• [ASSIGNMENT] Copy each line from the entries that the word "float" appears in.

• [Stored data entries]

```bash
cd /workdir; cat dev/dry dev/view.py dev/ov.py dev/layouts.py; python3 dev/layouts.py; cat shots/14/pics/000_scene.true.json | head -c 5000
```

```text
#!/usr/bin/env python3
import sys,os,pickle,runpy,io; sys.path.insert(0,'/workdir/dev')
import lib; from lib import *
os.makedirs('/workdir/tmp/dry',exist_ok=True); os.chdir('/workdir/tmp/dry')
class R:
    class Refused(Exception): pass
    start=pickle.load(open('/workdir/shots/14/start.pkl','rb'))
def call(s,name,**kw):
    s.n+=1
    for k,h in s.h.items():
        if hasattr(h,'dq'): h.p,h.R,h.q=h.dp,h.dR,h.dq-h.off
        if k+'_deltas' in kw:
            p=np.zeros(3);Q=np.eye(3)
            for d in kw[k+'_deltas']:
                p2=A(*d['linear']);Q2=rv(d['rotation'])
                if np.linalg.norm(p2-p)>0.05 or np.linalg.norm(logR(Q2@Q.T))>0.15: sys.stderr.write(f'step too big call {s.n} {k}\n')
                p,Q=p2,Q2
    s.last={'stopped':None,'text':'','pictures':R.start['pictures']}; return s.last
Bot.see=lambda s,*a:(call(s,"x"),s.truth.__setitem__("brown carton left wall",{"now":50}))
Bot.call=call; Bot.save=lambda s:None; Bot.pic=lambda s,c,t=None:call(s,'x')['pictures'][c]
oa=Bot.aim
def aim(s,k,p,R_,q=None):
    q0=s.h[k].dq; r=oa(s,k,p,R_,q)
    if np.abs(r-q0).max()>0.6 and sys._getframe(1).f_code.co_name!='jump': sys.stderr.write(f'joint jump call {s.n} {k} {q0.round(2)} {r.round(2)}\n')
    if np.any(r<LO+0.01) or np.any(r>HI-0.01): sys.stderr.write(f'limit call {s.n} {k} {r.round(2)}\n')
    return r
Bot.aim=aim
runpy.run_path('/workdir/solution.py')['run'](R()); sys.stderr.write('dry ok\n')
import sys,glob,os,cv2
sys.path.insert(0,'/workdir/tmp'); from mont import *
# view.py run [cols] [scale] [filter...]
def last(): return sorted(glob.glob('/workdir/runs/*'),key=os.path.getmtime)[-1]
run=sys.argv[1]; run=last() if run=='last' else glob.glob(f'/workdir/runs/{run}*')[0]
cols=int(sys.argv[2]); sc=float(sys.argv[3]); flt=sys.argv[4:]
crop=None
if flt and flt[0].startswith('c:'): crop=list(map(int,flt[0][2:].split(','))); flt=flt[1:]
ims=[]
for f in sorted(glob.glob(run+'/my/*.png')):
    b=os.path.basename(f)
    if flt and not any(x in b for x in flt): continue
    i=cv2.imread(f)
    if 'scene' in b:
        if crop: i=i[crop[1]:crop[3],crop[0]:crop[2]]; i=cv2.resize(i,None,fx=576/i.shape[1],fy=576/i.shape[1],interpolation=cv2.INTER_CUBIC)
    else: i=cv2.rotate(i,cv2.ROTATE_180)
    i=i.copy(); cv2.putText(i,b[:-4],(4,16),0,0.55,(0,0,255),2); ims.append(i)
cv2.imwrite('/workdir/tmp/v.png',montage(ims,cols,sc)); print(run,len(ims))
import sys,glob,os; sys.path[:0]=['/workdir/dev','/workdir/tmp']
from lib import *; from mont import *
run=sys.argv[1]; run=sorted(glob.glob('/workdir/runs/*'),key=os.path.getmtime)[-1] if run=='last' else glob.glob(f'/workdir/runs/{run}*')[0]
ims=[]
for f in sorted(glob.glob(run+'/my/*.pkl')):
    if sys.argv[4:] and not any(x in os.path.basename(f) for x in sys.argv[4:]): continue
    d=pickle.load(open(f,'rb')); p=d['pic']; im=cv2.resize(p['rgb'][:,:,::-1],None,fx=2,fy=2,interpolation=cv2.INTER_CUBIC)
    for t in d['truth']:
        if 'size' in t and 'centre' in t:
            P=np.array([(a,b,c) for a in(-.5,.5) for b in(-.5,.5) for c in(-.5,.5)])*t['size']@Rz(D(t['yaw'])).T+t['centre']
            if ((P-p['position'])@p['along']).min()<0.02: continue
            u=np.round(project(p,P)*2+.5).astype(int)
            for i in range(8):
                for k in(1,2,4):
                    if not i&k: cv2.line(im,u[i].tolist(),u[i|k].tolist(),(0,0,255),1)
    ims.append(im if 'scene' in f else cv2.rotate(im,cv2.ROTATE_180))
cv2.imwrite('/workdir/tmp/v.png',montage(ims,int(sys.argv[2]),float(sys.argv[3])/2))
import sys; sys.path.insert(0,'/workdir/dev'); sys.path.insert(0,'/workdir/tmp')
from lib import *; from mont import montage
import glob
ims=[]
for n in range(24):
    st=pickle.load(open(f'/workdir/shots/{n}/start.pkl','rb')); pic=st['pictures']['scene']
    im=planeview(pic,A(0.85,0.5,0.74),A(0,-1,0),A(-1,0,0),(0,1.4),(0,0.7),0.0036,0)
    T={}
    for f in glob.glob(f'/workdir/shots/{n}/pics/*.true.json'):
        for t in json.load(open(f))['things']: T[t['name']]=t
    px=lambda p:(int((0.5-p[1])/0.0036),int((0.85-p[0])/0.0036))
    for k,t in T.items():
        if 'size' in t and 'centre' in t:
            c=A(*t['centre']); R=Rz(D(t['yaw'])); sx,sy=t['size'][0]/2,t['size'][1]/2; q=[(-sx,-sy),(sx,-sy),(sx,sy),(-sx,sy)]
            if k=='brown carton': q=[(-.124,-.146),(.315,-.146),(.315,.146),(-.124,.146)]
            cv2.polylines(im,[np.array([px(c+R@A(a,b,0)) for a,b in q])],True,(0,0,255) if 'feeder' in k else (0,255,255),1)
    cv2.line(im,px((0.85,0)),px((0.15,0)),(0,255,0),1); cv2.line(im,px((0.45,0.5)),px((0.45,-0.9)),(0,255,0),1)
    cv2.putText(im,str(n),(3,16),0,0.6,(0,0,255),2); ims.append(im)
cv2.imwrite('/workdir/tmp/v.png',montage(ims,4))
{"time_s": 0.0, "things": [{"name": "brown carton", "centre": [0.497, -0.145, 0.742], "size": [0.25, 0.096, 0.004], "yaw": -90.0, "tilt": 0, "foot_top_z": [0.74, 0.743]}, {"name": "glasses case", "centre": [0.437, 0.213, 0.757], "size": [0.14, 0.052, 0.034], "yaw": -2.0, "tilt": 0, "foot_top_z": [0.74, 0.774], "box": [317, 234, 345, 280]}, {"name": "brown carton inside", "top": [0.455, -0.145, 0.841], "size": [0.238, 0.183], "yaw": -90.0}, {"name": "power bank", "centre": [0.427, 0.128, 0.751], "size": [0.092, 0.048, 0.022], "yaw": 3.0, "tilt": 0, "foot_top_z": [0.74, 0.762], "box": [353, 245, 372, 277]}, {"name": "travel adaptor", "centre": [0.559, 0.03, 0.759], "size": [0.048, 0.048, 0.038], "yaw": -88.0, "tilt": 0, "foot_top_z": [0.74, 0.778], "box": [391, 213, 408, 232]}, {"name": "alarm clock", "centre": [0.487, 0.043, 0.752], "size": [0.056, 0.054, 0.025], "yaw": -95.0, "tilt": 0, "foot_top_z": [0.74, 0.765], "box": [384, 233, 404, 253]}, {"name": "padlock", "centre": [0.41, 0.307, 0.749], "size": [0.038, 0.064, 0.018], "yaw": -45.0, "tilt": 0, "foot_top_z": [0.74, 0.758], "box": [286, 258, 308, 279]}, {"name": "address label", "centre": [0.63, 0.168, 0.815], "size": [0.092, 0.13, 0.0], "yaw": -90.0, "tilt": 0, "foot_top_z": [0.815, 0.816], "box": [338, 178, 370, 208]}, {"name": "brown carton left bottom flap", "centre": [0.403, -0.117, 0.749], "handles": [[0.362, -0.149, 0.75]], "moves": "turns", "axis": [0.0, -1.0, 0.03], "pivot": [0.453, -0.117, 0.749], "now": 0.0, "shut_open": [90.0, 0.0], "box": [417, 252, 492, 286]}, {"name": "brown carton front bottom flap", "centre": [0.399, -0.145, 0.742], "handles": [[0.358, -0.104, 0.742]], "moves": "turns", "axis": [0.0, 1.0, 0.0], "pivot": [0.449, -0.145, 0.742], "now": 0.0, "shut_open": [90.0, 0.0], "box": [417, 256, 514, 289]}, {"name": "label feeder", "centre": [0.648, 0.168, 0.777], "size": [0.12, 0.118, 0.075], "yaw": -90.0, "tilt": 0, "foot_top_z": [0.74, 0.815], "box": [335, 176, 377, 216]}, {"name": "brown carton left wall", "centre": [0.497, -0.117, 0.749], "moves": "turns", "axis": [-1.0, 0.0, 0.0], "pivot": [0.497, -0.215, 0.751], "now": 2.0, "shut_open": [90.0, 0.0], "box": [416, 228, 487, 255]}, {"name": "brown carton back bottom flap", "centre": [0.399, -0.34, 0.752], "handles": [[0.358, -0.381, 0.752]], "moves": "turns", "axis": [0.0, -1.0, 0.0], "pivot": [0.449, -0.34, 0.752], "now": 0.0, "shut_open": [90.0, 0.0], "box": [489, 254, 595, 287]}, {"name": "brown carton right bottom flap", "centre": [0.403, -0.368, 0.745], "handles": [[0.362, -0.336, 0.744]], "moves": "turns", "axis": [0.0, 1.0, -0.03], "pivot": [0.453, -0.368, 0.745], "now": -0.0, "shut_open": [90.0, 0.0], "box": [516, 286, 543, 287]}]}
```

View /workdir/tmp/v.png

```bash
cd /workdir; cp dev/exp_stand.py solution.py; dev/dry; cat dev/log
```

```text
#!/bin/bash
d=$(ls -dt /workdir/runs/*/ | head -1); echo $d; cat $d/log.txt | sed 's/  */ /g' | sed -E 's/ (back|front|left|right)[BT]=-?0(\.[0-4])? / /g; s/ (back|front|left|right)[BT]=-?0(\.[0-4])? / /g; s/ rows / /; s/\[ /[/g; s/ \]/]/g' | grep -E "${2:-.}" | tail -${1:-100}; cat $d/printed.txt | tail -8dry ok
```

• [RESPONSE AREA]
cols=int(sys.argv[2]); sc=float(sys.argv[3]); flt=sys.argv[4:]
cv2.imwrite('/workdir/tmp/v.png',montage(ims,int(sys.argv[2]),float(sys.argv[3])/2))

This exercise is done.